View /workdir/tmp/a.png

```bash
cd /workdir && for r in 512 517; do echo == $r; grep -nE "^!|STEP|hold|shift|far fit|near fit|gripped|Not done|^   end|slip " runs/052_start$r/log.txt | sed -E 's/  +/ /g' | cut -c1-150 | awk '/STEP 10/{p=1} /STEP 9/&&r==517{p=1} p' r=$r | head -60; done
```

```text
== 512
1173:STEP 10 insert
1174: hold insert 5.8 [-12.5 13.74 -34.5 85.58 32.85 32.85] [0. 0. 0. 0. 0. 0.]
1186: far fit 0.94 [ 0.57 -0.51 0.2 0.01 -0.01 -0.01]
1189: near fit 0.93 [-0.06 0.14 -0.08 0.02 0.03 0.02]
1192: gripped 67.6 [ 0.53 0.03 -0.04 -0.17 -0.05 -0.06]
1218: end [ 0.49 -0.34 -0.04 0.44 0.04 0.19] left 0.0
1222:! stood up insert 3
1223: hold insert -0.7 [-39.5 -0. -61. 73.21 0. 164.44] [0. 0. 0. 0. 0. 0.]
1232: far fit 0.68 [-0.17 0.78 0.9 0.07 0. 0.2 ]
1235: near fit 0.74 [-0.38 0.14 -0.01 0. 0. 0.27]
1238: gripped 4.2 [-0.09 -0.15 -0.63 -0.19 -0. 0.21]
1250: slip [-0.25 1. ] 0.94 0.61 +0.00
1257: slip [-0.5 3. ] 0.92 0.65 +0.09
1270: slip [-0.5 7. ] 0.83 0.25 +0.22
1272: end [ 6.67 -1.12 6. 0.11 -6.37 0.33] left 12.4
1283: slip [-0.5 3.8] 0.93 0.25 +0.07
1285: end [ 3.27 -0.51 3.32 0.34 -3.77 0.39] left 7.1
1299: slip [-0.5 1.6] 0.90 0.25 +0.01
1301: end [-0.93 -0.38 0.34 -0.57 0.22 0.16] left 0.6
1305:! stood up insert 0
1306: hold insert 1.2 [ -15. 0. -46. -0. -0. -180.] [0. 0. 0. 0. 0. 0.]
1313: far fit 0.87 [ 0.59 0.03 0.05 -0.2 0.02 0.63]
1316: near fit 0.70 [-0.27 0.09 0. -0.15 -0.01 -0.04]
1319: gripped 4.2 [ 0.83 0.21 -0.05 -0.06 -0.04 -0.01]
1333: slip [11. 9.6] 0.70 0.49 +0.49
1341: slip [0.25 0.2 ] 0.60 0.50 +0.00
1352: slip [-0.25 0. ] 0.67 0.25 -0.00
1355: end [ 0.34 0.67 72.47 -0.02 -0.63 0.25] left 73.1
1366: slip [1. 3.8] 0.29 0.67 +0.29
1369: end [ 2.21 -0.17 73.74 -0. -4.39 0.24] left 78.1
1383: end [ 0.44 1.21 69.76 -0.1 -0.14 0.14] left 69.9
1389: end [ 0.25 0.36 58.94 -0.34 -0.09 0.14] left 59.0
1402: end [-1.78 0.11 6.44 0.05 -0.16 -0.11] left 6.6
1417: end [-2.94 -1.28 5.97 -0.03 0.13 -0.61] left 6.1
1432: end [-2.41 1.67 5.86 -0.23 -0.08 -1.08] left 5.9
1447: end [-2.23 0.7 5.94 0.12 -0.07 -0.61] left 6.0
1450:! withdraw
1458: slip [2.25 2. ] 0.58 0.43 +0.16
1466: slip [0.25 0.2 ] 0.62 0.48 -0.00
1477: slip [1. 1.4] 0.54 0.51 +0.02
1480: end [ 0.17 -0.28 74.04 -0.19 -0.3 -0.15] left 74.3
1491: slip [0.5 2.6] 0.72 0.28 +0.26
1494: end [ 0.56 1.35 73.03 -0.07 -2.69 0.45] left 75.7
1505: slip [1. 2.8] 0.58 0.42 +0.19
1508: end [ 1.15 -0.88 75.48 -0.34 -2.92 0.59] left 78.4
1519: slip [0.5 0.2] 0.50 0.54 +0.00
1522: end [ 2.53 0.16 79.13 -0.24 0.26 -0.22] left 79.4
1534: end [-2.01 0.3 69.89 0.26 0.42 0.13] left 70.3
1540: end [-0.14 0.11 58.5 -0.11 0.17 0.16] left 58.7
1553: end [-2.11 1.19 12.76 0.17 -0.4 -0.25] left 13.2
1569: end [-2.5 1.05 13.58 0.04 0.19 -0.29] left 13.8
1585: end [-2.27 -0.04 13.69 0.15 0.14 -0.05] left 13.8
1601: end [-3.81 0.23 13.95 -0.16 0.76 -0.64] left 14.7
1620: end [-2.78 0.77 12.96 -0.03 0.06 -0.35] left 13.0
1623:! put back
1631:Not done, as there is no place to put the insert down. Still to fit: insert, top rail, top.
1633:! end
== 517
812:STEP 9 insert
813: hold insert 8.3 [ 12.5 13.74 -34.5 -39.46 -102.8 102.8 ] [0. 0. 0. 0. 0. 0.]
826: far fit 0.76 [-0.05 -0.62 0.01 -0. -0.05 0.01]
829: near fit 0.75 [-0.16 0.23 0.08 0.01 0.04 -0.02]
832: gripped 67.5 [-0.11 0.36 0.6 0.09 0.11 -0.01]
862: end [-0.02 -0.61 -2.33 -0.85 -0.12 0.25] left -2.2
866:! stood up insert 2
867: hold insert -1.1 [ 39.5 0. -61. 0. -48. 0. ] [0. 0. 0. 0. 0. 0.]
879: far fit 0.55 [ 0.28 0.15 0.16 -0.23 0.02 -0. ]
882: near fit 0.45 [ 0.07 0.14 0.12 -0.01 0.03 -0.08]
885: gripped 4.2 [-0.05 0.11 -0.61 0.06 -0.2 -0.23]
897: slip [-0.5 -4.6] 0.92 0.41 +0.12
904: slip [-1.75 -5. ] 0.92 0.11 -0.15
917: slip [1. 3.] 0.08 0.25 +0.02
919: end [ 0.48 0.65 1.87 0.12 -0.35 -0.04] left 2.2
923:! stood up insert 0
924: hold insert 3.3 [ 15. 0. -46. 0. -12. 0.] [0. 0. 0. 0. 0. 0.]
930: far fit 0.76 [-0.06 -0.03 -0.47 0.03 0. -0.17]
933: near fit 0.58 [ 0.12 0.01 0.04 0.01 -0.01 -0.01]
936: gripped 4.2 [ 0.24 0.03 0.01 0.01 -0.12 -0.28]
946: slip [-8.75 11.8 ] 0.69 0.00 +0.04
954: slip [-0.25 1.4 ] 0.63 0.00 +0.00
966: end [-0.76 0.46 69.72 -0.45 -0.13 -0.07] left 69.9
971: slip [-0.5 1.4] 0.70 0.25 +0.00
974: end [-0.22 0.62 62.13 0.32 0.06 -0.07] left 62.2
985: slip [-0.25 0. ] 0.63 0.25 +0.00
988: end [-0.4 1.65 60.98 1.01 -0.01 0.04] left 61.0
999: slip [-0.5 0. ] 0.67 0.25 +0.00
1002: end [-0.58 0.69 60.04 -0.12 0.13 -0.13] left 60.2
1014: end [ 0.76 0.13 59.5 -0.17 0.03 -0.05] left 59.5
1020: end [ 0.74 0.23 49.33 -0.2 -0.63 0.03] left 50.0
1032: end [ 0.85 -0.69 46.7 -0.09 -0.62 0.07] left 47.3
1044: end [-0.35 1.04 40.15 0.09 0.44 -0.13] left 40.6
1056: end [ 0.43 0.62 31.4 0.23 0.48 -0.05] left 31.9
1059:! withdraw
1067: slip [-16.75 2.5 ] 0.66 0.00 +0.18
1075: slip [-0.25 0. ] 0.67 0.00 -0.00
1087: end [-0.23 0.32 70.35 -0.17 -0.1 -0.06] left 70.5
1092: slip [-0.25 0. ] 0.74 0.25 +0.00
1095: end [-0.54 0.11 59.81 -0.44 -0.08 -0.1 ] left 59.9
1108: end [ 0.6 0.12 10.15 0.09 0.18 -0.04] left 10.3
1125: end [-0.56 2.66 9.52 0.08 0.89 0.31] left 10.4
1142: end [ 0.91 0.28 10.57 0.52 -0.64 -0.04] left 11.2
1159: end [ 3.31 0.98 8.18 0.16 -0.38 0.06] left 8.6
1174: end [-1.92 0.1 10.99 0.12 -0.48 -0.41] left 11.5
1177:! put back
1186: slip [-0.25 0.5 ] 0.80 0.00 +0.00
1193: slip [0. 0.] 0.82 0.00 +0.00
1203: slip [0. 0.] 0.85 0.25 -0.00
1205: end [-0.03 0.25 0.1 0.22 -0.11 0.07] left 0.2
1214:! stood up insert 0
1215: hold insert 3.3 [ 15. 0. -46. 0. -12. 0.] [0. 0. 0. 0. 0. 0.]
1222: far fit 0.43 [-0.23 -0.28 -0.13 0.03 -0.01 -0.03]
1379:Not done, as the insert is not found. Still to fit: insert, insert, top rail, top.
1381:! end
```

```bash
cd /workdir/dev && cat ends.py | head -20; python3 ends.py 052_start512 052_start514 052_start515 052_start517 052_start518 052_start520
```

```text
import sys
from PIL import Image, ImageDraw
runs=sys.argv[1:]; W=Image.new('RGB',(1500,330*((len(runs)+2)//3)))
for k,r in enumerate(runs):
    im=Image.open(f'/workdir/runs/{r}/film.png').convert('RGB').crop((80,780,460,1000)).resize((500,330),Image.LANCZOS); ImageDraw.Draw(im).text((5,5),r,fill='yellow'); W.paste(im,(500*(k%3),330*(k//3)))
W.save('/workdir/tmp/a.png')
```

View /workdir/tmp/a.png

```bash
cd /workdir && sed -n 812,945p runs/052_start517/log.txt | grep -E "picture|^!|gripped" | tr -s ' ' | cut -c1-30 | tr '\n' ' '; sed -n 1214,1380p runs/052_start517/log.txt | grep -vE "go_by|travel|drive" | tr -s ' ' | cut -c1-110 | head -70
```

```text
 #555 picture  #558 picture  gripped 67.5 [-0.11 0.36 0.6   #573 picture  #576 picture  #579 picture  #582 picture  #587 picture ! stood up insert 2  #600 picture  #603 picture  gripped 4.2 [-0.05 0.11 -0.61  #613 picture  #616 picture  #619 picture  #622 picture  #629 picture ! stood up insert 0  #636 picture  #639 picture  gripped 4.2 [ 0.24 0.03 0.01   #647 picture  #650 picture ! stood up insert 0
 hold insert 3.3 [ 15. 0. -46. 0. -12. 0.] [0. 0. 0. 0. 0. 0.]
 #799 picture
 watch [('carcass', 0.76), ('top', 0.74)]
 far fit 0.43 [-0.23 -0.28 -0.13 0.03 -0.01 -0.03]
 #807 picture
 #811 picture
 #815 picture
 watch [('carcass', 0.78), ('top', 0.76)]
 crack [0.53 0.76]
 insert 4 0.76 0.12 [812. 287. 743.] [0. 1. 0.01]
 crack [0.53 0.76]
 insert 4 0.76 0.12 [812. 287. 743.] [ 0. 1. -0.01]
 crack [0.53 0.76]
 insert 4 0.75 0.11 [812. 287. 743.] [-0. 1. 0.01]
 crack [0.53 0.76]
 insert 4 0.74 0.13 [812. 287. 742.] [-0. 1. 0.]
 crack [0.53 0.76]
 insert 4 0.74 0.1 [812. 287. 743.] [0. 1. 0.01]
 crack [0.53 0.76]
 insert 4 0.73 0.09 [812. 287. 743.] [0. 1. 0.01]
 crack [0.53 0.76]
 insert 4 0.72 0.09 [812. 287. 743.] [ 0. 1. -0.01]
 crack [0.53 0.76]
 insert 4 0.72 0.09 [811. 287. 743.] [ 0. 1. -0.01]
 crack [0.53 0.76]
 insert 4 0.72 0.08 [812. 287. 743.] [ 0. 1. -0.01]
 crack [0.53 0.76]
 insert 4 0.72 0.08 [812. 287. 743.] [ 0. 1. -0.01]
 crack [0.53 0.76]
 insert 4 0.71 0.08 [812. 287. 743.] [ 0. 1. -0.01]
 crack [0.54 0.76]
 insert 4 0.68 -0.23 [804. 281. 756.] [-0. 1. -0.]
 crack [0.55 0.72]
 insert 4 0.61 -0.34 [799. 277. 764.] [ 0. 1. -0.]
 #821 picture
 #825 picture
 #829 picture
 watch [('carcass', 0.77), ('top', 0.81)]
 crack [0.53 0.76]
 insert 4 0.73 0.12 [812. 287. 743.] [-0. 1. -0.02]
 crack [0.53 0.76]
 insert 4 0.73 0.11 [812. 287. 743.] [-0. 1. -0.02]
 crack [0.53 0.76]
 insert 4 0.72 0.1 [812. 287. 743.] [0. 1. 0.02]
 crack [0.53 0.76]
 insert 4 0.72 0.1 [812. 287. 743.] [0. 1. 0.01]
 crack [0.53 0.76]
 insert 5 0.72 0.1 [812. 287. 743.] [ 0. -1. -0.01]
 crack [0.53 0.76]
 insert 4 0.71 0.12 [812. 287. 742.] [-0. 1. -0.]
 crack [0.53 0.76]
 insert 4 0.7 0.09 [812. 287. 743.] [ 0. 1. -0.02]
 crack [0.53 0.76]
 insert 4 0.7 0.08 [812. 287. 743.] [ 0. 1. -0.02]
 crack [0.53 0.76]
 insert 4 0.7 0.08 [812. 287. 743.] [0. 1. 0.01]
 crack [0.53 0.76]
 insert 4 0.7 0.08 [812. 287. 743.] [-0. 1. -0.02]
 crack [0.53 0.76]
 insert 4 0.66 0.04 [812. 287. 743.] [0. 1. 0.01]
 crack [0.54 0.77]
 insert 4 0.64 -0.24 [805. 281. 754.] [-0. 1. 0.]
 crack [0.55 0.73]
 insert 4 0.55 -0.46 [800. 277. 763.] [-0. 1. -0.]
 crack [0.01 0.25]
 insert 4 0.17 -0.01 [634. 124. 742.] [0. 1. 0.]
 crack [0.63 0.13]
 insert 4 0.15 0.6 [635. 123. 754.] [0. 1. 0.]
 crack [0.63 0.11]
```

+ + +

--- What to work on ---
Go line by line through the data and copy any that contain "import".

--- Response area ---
import sys
from PIL import Image, ImageDraw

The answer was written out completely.